My lady rose with one-move elegance. I followed humbly to ironic cheers.
‘Get my car.’ The lady dropped keys into my palm.
‘Er, I’m banned, missus.’
Angrily she snatched the keys and walked to a Jaguar that waited sneering at the kerb.
‘I suppose I shall have to drive.’ And as I drew breath for a snappy response, she snarled, ‘And stop saying “er”. Men don’t dither.’
‘Er, right.’
The Jag’s journey took a millisec. We reached a night school, where myriads of tiny girls in ballet gear trooped and pirouetted. Noise filled a honeycomb of rooms thumping with piano, cellos, violins wailing. Infant musical genius was at work. Everybody we passed greeted my mentor with, ‘Good evening, Miss Farnacott.’ She swept into an office, flinging her hat aside. A secretary cleared off. I wasn’t the only one scared of the Winter Queen.
‘Sit.’
Like a dog. The door closed on the cacophony.
‘You insulted my father, Lovejoy.’ Those icy eyes fixed me. ‘You sent him into a decline. Your explanation?’
So far the week had been the pits. Prison, spe
ed-dating, Loony Laura’s marriage proposal, arrests, my robbery at Eastwold, problems from the auction, Paltry’s murder. The Free World had lost all allure. In fact, maybe prison had the edge. Now this Musical Avenger.
‘Erm, I don’t know your dad, missus.’ My only Farnacott was George from Hong Kong, who passed on years since. ‘If that’ll be all…’
‘Sit. You and that ignorant bint treated Father like a punkah wallah.’
Her mouth fascinated me. Fury made it a slit. Her eyes hooded. Wasn’t there a snake that did that, or was it an eagle in that Ratisbon poem? Her features were smooth. Even white with rage she was beautiful. What, twenty-eight, say? I hadn’t heard such out-dated slang for a generation.
‘Who was she, Lovejoy? Don’t try to protect her.’
Antiques dogma says never get between two warring women. Whoever Miss Farnacott meant, I didn’t give much for her chances. Hang on, I thought suddenly. Old Smethirst had been mistreated. Bint was lingua franca. Arabic, was it, for a female?
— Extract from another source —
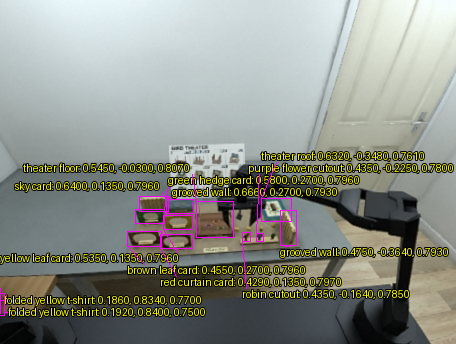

‘Sorry, missus, but I don’t know who you mean.’
She rocked back. Everybody else sags when they loll, but not Miss Farnacott. Her body stayed shapely. I sat up to match the room’s mood of subservience.
‘My father’s in hospital, Lovejoy. He had a heart attack after your visit to his workshop. Two things.’ She leant forward. I leant back.
No hesitation now. I wanted to escape with one bound. She honestly scared me. I could imagine her gazing at the sun, and the sun giving up from lack of nerve.
‘My father may seem like an old chickenwallah to your lunatic team, but he was once a gentleman of influence. Don’t treat him like a kutch-nay. Understand?’
What the hell was she saying? I got the general idea. Her dad was a gent. I said, ‘Yes, Miss Farnacott.’ Kutchnay was old soldier’s slang for a nobody. Hindi?
‘Two: My father stays out of your mad scheme.’
‘Yes, Miss Farnacott.’
Those terrible eyes saw I was crushed and saw that it was good. ‘No evil touches Father, or I shall have you hunted down by pig-stickers. You can go.’